Indian politician, academic and artist

Surabhi Vani Devi (born 1 April 1952) is an Indian politician, academic and artist. She is the daughter of P. V. Narasimha Rao, former Prime Minister of India. She was elected as MLC in Telangana Legislative Council election from Mahbubnagar–Rangareddy–Hyderabad Graduates constituency in March 2021.

== Early life ==
Vani Devi was born to former Prime Minister of India, P. V. Narasimha Rao on 1 April 1952 in Vangara village of then Karimnagar district in Telangana, India. She did her schooling from HSC from Govt. Girls High School, Hyderguda, B.A. from Osmania University and Diploma in Fine Arts from JNTU. She served as a lecturer in JNTU between 1990 and 1995.

== Academic activities ==
Vani Devi is an artist, educationist, social activist past 35 years, founder-principal of the Sri Venkateshwara Group of Institutions.
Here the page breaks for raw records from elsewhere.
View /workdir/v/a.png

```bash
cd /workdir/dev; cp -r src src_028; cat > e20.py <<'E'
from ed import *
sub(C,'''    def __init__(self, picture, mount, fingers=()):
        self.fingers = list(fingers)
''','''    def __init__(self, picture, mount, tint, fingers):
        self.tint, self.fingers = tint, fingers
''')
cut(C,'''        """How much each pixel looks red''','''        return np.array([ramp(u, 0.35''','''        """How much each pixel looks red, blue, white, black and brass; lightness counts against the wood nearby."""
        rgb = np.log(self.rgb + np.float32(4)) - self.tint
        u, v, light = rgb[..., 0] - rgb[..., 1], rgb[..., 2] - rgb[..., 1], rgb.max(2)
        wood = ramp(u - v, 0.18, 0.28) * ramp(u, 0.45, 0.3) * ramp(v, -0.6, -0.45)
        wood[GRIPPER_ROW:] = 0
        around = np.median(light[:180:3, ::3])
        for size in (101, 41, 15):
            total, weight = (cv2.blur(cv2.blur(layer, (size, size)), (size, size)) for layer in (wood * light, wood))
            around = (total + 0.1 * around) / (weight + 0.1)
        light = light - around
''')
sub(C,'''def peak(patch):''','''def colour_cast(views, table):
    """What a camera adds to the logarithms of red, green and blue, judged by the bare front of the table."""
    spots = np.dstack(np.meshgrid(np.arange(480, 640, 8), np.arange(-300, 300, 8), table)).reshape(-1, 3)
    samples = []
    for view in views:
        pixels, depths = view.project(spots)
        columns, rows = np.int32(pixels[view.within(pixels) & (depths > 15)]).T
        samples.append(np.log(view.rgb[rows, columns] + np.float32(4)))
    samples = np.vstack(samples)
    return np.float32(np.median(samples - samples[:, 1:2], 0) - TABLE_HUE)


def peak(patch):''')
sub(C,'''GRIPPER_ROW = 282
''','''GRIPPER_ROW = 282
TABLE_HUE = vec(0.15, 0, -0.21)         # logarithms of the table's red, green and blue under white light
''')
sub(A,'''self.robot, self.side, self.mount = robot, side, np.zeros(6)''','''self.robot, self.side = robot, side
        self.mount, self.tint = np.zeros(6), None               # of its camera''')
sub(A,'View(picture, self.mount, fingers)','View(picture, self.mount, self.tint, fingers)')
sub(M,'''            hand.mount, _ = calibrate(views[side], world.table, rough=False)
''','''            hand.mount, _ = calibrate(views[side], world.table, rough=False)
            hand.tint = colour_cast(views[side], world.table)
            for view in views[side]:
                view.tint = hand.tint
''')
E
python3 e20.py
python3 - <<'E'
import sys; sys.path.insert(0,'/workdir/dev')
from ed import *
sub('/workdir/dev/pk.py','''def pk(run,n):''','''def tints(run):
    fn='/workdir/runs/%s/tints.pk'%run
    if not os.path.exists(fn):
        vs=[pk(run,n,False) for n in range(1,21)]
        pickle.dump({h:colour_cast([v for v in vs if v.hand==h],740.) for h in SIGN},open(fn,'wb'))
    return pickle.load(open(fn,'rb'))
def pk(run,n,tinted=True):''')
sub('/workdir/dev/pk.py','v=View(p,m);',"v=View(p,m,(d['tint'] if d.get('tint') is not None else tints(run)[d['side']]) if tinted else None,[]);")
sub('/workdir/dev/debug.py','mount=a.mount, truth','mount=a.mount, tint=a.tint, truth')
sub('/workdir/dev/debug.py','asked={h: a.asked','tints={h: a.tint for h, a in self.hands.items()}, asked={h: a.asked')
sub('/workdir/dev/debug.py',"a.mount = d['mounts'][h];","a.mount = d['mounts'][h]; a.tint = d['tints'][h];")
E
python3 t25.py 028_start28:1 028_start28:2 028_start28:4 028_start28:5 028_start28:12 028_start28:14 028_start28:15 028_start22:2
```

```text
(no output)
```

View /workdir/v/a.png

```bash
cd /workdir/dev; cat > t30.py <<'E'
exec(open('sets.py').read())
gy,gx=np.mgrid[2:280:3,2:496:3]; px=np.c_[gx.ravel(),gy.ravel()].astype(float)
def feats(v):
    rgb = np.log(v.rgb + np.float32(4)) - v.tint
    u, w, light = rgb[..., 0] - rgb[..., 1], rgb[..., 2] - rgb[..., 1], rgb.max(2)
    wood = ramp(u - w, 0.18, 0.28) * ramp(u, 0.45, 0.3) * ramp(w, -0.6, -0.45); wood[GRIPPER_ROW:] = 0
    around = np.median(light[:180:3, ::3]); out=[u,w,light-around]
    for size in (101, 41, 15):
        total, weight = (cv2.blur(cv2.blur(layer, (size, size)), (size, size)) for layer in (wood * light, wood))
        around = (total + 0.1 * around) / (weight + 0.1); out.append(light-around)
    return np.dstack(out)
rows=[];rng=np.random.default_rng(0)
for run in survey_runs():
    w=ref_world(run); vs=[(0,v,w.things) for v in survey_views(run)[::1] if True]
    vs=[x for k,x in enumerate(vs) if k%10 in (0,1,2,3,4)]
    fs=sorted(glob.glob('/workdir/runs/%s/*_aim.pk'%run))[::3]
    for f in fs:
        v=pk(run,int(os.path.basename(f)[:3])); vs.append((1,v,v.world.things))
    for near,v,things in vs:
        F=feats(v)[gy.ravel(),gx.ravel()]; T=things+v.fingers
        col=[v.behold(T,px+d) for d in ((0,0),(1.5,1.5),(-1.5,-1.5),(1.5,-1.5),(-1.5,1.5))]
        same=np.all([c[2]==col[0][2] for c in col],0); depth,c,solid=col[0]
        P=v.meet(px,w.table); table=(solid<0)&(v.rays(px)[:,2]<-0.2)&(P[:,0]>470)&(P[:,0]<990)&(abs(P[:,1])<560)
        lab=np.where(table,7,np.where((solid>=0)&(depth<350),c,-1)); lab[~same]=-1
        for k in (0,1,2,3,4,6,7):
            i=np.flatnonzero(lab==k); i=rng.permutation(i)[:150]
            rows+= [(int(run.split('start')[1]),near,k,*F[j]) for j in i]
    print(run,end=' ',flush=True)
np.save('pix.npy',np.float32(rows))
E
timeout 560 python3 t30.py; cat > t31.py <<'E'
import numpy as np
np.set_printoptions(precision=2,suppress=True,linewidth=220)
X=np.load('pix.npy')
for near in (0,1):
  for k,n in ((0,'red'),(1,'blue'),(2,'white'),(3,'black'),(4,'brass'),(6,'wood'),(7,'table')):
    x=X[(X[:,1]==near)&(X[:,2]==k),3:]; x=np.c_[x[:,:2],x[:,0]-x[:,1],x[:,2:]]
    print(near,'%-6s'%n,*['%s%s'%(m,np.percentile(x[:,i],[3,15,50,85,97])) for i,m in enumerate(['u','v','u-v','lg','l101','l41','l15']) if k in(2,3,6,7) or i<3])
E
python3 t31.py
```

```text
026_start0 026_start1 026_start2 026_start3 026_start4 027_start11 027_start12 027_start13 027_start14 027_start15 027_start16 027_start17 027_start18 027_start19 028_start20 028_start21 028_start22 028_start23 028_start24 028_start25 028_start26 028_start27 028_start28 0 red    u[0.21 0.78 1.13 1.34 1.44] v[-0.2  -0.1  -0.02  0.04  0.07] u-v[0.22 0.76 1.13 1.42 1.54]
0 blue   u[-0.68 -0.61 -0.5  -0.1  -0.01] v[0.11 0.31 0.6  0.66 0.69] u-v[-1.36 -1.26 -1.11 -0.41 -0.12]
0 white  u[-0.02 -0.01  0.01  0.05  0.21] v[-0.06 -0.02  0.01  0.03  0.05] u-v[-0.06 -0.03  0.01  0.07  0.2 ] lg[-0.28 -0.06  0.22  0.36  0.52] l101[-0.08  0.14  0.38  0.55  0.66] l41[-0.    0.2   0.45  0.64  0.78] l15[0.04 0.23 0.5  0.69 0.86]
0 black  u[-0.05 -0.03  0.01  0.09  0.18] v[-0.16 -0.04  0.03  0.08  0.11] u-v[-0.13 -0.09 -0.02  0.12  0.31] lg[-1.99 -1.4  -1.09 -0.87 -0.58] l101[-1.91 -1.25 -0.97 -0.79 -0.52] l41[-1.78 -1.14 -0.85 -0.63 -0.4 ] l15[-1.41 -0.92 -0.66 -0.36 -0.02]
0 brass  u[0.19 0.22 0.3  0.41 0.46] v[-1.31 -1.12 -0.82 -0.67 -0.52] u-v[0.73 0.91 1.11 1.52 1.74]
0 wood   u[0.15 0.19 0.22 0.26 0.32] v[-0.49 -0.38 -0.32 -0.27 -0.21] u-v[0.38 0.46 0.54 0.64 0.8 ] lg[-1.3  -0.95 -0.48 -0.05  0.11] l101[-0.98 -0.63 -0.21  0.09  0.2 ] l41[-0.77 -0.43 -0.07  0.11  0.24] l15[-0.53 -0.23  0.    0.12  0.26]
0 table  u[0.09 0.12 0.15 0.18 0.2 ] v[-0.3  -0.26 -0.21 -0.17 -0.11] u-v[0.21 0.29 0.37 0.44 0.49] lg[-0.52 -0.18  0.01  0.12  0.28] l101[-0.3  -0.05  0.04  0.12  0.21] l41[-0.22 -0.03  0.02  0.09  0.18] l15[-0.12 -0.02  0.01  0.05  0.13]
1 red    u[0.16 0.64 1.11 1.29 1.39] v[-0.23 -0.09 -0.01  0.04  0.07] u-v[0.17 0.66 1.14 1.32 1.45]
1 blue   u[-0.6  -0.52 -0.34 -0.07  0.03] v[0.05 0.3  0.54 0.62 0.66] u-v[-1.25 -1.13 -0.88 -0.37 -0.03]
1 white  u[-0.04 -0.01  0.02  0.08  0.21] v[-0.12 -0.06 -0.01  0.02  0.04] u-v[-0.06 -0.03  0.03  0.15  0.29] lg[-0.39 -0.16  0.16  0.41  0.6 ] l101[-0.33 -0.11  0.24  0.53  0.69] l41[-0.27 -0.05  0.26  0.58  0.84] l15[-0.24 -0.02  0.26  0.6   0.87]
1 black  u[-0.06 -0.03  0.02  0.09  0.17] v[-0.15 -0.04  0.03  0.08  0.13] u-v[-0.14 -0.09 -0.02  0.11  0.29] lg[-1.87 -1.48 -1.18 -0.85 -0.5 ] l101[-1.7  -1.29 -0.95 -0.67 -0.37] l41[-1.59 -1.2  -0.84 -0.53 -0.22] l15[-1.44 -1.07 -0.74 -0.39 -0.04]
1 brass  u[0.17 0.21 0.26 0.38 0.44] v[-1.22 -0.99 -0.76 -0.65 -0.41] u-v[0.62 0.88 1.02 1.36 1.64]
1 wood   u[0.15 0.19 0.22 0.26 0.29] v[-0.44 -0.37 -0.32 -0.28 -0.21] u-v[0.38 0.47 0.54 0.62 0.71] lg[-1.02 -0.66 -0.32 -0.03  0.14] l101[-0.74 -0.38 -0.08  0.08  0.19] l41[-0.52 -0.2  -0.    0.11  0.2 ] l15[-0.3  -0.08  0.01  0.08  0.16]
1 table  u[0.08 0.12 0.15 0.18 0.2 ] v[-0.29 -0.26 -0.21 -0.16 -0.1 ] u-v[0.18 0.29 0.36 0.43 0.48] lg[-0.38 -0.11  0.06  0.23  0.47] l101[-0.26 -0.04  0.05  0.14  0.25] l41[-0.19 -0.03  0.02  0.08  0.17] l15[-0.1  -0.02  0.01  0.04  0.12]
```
She established Surabhi Educational Society, Sri Venkateshwara College of Fine Arts In the year 1991.

== As an artist ==
She is an artist, her favorite subject is Nature and medium is Water Colors and Acrylics. She has held more than 15 solo exhibitions, several group shows, seminars, talks in India and abroad since 1973.

== Awards ==
1. Awarded International Women’s Achievement Award by Telangana State Government in 2016.
2. Awarded Pratibha Puraskar award by Potti Sreeramulu Telugu University.